By Jimmy Carter
This article originally appeared in Time magazine, Feb. 25, 1991, U.S. Edition.
Saddam Hussein has always had two options: 1) to withdraw from Kuwait and avoid destruction of his forces or 2) not to surrender the invaded territory, let his country absorb allied attacks and fight a defensive ground war. Neither alternative has ever been particularly attractive to the U.S. and its allies, even before the war began. In the first case, Iraq's military power would have been preserved; in the second, allied casualties would be higher.
We now face the choice between a prolonged conflict or a partial survival of Saddam's power. Our overwhelming force will prevail. But what will we do after we have destroyed a good portion of Iraq's military, ravaged Iraq's industrial infrastructure, severed fresh-water-supply systems in major cities and driven Iraqi military forces out of Kuwait? Will we pursue the retreating Iraqis mile by mile, ultimately to impose unconditional surrender?
Whether we like it or not, the U.S. is being criticized for the sustained nationwide attacks on Iraq, which Soviet leaders and others claim to be exceeding the U.N. mandate for the ejection of Iraqi forces from Kuwait. Also, highly publicized evidence of damage to nonmilitary areas is arousing concern. No matter how limited or inadvertent this damage may be, the vivid pictures of destroyed homes and children's bodies being removed from air-raid shelters are a propaganda victory for Saddam.
Islamic leaders, in Iran and even among our own allies, have been calling for a peace effort, which would have to include a cease-fire. During this period, an unequivocal commitment from Saddam and united pressure from the alliance, including the Soviet Union, would be necessary to assure Iraq's total withdrawal from Kuwait.
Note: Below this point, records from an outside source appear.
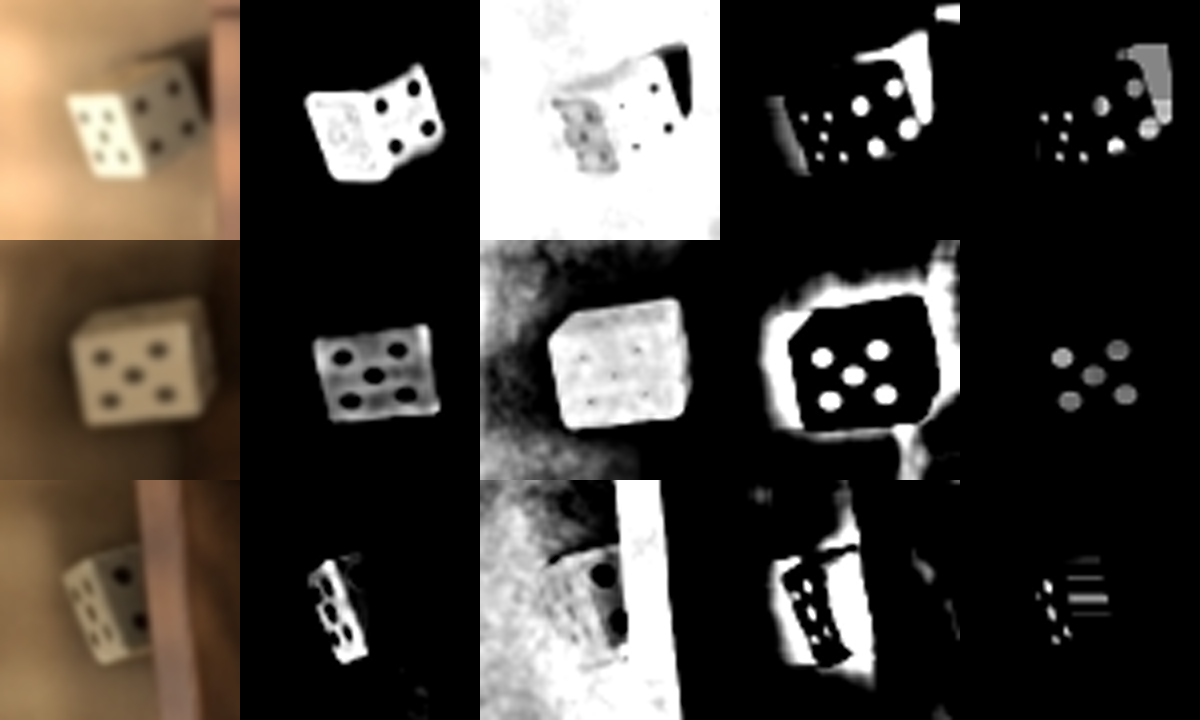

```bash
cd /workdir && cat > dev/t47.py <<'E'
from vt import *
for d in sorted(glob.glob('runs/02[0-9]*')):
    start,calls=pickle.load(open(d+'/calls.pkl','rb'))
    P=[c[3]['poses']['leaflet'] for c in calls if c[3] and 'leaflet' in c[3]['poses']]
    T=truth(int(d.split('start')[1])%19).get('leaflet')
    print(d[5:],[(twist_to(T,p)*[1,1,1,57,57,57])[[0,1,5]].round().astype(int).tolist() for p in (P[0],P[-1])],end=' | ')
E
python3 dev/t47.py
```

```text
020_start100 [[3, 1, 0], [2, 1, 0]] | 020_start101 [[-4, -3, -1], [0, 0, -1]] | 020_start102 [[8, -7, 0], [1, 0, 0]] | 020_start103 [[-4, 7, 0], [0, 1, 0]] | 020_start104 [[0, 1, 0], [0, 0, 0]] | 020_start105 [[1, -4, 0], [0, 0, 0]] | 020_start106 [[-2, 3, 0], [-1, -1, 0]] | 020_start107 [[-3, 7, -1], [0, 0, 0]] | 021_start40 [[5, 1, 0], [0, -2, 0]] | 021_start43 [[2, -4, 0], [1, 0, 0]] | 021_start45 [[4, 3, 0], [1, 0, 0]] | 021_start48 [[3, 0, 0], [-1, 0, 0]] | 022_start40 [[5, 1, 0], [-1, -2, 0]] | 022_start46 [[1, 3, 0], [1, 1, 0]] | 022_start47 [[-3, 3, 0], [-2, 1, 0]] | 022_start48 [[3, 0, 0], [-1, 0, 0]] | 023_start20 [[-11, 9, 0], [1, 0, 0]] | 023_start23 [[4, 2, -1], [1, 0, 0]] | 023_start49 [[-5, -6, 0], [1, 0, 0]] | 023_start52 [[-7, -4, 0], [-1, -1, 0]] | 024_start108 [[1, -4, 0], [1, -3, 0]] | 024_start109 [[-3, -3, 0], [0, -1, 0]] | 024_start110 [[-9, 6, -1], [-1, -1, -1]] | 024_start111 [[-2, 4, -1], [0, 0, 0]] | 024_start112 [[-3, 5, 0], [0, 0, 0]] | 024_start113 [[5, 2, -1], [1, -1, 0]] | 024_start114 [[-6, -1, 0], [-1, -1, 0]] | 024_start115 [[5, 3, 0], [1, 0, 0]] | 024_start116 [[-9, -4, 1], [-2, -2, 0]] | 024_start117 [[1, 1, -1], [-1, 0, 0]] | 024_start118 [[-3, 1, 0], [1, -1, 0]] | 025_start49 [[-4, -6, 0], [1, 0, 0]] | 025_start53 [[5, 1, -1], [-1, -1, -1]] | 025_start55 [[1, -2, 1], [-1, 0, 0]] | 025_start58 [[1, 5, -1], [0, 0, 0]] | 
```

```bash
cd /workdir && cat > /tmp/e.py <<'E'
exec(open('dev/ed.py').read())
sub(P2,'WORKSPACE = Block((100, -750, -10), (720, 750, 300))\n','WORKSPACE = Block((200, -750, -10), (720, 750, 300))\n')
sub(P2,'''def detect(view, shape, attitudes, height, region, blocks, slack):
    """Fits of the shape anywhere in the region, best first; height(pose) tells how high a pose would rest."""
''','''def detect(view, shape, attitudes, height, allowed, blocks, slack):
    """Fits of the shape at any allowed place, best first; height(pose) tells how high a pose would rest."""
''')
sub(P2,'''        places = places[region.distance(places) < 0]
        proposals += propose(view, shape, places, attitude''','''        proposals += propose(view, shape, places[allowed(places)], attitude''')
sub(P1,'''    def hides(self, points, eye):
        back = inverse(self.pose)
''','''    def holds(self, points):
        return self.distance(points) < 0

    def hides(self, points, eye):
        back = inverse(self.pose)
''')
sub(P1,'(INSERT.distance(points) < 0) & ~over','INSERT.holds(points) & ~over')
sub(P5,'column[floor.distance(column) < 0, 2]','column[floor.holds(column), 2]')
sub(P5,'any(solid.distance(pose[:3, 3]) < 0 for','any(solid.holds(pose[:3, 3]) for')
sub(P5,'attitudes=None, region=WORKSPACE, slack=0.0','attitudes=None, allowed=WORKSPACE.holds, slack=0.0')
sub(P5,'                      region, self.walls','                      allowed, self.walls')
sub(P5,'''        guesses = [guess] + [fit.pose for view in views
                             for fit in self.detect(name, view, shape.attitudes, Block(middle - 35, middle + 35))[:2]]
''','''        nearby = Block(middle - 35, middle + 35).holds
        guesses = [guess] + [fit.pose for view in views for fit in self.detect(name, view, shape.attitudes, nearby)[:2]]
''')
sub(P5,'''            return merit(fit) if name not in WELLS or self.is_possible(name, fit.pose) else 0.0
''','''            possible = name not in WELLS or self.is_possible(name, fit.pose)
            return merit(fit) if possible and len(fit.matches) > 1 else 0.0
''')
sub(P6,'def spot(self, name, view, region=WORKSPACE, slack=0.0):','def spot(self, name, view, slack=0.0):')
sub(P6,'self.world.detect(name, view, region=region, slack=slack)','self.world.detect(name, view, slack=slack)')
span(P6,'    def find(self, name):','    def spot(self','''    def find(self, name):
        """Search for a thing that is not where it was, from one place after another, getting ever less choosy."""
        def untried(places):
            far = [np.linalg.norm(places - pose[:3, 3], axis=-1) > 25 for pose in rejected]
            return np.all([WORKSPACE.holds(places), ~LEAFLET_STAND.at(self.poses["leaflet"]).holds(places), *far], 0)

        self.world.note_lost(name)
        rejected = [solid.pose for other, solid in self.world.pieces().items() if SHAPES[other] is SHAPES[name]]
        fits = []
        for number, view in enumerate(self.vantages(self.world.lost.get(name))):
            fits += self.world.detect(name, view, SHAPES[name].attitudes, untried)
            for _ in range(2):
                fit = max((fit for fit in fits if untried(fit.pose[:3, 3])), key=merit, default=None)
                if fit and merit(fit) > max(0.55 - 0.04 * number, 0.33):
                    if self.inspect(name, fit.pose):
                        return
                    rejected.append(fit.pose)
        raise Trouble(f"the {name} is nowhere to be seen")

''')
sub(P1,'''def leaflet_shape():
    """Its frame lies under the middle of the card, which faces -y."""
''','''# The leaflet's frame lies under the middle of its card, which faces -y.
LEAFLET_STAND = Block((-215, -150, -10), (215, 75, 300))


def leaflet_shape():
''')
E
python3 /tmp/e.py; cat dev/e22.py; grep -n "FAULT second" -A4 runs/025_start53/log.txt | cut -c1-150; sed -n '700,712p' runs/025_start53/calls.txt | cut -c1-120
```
We should not reject the option of a cease-fire. To foreclose this possibility and demand complete surrender as an alternative to any peace negotiations, even after Saddam's expressed willingness to withdraw from Kuwait is confirmed, is to ensure a long and destructive war, a fragmentation of the alliance and the likelihood destabilized Middle East. Complete destruction of Iraq's army will leave the country defenseless against Iran and Syria. If we insist also that Saddam face trial as a war criminal, then he is not likely to yield except as an act of finality and hopelessness, regardless of the devastation suffered by his country.
It is true that a cease-fire could permit some repairs and possible adjustments of Iraqi forces. These benefits could be minimized by the terms of the allied announcement of a truce, which might preclude the rebuilding of bridges or the redeployment of armored units. Pinpoint attacks by our smart bombs could stop these actions even during the respite period.
After more than 73,000 sorties against Iraq and its military sites, with minimal losses by the U.S. and its allies, Saddam and his top officials must now be convinced that the allies can continue this one-sided devastation indefinitely. There is little doubt that Iraq's anticipation of victory over the allied forces has dissipated.
If the Iraqis make a legitimate offer to withdraw from Kuwait, a cease-fire and negotiations -- with our support but under Arab or other international auspices -- would let Iraqi leaders and private citizens put additional pressure on Saddam to comply with the more limited Security Council demands. The achievement of immediate American goals cannot be guaranteed by such a pause in the war. Even rejection of the peace effort by the Iraqis, however, will put the onus of the continuing conflict on their leaders, giving the allied forces a significant propaganda victory. It will also help clarify our ultimate objectives, to ourselves and to the world. Involving others in negotiations will make it easier for the withdrawal of U.S. forces from the region once the conflict is resolved.